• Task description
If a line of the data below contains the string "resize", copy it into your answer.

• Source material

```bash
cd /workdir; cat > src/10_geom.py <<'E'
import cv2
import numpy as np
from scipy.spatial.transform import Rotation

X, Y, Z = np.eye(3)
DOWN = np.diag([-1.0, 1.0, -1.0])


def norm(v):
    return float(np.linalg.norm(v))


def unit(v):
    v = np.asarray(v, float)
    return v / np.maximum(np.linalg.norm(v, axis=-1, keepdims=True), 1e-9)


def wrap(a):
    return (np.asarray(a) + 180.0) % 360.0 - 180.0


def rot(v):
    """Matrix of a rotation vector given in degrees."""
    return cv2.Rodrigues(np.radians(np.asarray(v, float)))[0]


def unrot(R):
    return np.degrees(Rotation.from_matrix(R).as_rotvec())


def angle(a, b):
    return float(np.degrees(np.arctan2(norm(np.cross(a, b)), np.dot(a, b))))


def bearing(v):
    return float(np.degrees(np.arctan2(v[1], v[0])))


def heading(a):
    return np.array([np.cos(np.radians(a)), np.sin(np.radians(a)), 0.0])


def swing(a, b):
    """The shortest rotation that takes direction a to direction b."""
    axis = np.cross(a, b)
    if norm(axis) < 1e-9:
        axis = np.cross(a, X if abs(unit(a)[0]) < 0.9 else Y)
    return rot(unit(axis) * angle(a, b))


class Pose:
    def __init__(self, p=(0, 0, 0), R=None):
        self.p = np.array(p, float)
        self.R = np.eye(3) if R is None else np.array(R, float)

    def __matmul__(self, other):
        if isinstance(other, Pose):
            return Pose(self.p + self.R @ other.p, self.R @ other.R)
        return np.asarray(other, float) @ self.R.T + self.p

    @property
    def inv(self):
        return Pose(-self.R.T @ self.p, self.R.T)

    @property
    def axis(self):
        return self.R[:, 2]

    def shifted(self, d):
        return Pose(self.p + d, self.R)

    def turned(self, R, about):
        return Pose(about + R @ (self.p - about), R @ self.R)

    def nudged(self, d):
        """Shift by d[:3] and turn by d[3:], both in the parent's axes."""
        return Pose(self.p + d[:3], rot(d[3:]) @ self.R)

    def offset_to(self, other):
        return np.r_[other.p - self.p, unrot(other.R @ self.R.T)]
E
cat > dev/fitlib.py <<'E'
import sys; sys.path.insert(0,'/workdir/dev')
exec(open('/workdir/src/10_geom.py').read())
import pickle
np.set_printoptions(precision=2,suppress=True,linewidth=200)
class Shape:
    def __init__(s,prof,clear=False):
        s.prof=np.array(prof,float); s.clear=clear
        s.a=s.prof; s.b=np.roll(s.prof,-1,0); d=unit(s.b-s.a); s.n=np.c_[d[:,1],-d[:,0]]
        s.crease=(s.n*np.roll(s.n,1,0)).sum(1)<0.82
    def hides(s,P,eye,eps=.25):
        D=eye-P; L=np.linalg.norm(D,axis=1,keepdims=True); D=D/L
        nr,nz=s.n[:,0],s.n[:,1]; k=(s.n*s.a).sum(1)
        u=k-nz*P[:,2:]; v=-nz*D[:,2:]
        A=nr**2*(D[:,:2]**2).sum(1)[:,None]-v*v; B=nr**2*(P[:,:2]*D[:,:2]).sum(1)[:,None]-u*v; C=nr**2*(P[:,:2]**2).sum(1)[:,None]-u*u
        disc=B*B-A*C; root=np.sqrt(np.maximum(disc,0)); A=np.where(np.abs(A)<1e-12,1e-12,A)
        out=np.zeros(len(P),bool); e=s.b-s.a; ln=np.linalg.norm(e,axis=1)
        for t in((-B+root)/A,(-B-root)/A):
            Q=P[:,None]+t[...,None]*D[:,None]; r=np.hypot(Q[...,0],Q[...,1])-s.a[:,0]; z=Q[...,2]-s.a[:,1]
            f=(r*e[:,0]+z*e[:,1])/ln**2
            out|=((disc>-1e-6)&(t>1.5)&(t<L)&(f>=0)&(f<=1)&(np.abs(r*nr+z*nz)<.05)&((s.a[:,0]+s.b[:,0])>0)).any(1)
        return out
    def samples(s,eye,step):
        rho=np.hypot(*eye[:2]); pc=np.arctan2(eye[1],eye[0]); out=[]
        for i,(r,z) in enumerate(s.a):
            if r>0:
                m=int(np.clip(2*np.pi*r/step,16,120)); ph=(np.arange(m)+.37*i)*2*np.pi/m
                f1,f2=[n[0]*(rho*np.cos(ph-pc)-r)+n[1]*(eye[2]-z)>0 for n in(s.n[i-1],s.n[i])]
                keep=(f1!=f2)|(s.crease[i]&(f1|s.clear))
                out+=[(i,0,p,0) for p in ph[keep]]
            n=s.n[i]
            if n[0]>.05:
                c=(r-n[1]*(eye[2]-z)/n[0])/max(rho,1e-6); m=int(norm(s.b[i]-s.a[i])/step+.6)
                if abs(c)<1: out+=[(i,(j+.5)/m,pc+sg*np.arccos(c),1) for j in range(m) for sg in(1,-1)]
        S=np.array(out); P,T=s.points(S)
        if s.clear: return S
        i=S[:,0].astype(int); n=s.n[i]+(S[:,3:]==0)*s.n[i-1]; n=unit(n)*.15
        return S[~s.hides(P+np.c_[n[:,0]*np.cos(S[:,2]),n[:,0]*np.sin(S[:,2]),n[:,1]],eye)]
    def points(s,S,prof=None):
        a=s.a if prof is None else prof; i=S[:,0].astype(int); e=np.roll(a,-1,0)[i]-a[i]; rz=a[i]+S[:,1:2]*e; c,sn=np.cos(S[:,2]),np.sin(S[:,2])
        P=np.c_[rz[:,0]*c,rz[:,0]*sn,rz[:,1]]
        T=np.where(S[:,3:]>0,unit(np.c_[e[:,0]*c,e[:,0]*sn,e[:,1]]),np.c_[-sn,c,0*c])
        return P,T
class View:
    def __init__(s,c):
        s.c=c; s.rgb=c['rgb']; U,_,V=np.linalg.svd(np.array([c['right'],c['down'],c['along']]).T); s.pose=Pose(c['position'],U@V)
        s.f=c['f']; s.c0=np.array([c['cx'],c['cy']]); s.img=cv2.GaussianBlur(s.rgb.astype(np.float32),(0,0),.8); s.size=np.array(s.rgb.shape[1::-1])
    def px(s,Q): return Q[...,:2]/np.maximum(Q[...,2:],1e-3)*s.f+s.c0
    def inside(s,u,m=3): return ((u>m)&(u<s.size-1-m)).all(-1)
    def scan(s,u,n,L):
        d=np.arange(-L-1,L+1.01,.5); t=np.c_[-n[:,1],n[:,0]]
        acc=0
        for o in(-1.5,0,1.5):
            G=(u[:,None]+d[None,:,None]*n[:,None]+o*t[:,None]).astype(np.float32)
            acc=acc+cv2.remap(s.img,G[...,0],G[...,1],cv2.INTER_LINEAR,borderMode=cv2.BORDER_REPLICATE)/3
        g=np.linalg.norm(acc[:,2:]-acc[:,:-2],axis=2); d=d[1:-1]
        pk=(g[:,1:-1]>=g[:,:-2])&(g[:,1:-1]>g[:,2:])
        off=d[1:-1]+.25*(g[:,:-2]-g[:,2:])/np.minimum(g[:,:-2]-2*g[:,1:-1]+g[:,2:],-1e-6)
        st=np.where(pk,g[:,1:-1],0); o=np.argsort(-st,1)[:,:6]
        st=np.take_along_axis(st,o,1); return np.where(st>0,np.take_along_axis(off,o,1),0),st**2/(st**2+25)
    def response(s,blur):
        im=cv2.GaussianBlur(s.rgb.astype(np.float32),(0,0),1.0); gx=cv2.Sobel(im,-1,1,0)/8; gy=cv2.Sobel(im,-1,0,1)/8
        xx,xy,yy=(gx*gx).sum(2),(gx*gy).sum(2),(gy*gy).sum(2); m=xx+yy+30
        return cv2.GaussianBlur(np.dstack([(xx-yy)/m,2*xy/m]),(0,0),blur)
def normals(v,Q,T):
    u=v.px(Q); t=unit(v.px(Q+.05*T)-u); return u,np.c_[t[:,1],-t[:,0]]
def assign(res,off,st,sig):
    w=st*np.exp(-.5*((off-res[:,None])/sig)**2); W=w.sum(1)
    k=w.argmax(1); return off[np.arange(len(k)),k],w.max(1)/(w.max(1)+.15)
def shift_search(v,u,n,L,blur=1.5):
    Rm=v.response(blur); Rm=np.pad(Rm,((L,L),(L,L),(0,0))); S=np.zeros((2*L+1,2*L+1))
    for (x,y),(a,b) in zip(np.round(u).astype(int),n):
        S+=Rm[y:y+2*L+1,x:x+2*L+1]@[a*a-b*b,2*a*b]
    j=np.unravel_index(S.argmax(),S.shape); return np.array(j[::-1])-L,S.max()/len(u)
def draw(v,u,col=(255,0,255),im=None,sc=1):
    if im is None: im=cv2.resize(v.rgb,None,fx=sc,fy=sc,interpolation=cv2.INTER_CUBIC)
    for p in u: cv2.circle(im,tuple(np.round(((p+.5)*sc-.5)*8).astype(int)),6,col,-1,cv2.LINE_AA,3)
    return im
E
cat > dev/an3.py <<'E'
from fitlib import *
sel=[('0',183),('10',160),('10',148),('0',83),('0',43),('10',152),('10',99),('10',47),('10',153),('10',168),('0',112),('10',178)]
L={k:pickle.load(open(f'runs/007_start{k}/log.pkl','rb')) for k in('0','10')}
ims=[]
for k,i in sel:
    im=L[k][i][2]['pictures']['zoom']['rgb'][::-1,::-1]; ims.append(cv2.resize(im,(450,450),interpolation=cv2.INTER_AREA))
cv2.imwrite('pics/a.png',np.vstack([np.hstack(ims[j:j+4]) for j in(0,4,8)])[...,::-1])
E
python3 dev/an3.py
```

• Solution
    if im is None: im=cv2.resize(v.rgb,None,fx=sc,fy=sc,interpolation=cv2.INTER_CUBIC)
    im=L[k][i][2]['pictures']['zoom']['rgb'][::-1,::-1]; ims.append(cv2.resize(im,(450,450),interpolation=cv2.INTER_AREA))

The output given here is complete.